La fin montre une évolution de la part de la jeune fille. Il semble qu'elle ait réussi à trouver comment combiner les valeurs que Maman lui a enseignées et en lesquelles elle croit avec certains codes du monde extérieur. Elle est libérée de ses démons, et son coeur va naturellement vers quelqu'un qui ne l'a jamais déçue.

L'intrigue est bien menée, on sent peu à peu le piège se refermer sur Fern, et cela fait qu'elle découvre certaines choses.
Par ailleurs, les personnages sont épais. Bien sûr, certains sont détestables, et c'est leur seul trait de caractère, mais des personnages comme Bill ou Judith sont intéressants parce que complexes.

Il y a un moment du livre où Fern «pose la question». Pour cela, elle doit entrer en transe. Le lecteur partage ce moment avec elle: ce qu'elle voit, ce qu´elle rêve... tout cela est très bien décrit. A la fin, un doute subsiste. Fern a-t-elle réellement vécu le viol ou l'a-t-elle imaginé? Malgré ce qu'elle finit par découvrir, je n'arrive pas à accepter qu'elle l'a imaginé, surtout que l'explication qu'on lui en donne me semble fumeuse: cette théorie comme quoi elle le souhaitait inconsciemment me paraît extrêmement tirée par les cheveux.

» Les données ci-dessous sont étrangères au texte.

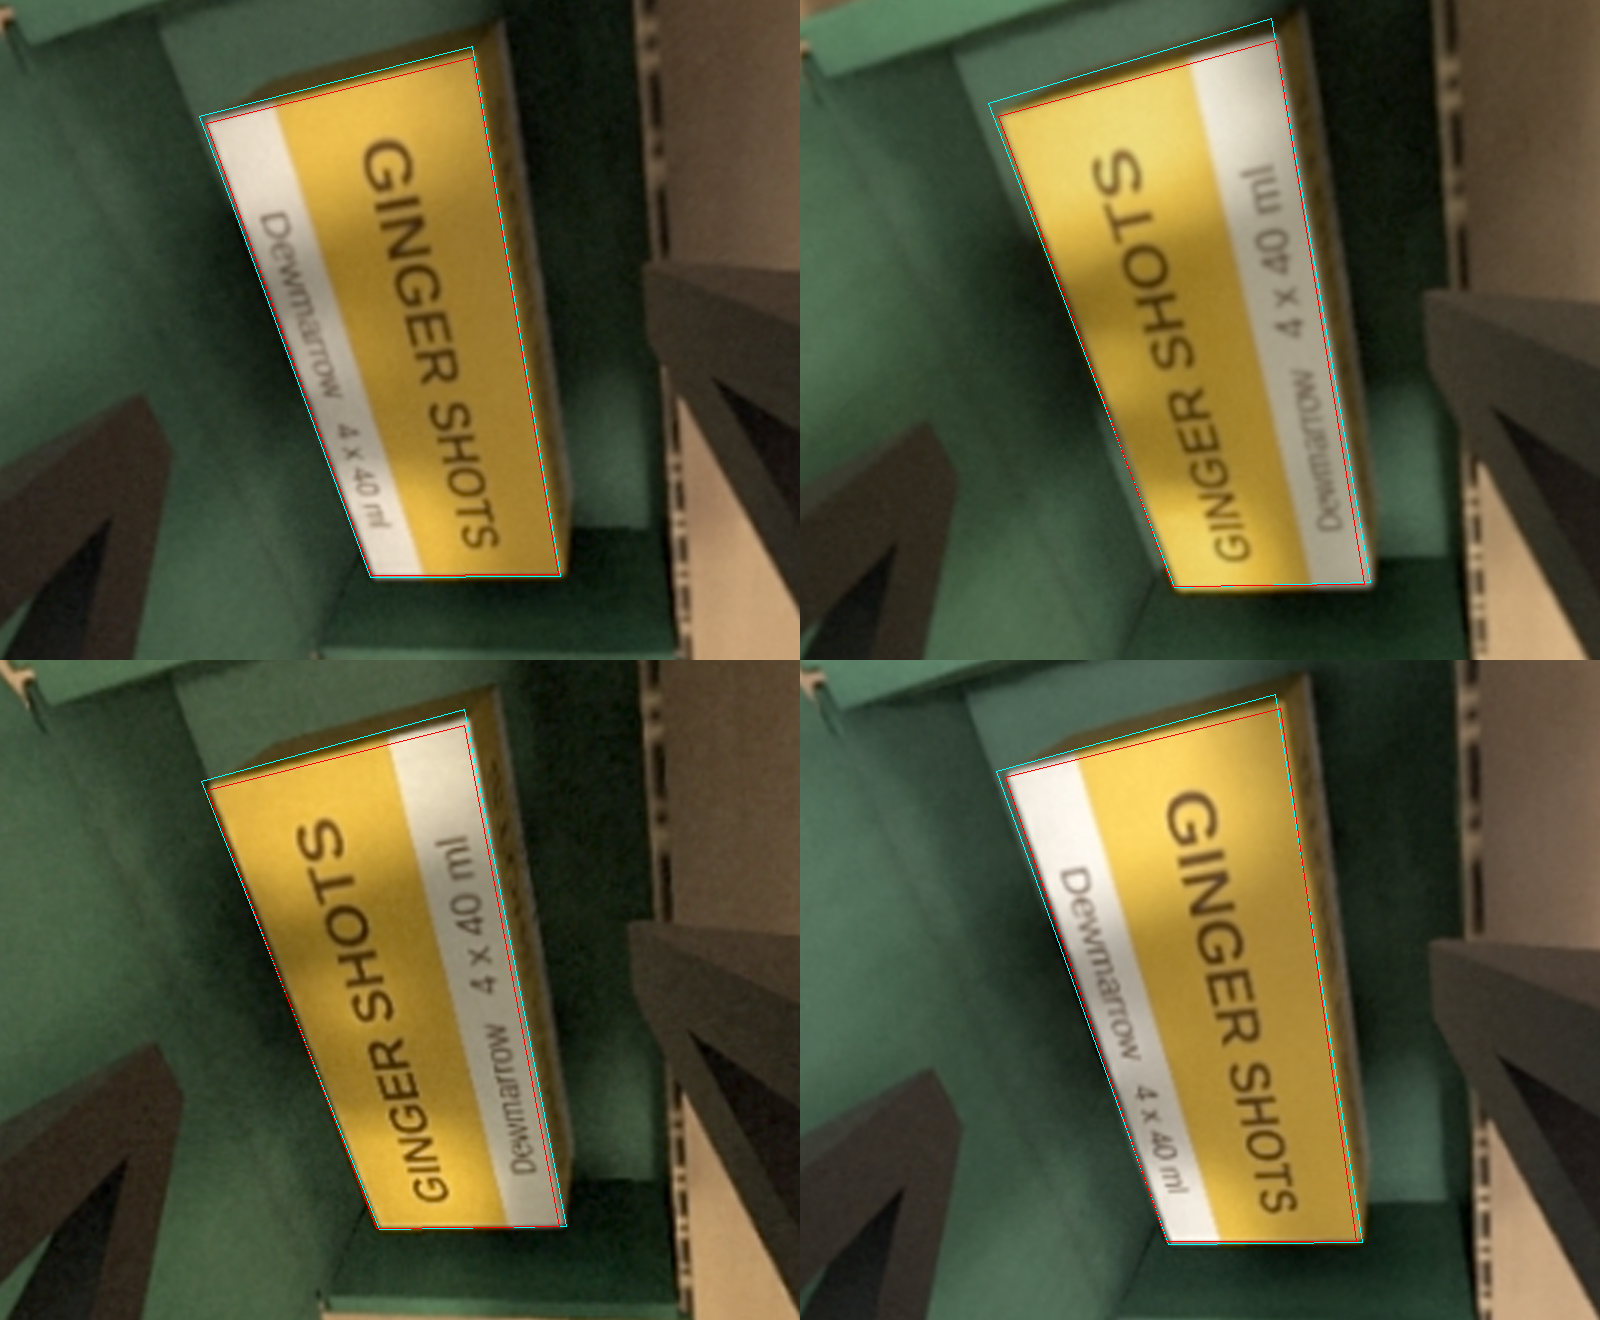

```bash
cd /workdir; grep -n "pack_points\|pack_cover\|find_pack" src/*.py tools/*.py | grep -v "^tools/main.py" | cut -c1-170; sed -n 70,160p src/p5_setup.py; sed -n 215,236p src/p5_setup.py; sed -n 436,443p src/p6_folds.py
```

Un autre mystère reste entier: on ne saura pas comment Judith tient l'un des personnages. On ne peut que supposer. Ou bien l'explication est-elle sous-entendue, et je n'ai pas su la saisir.

Je vous recommande ce livre avec lequel on ne s'ennuie pas une seconde.

Éditeur: Bragelonne.
La version audio que j'ai entendue a été enregistrée par Anne Grillet pour la Bibliothèque Braille Romande.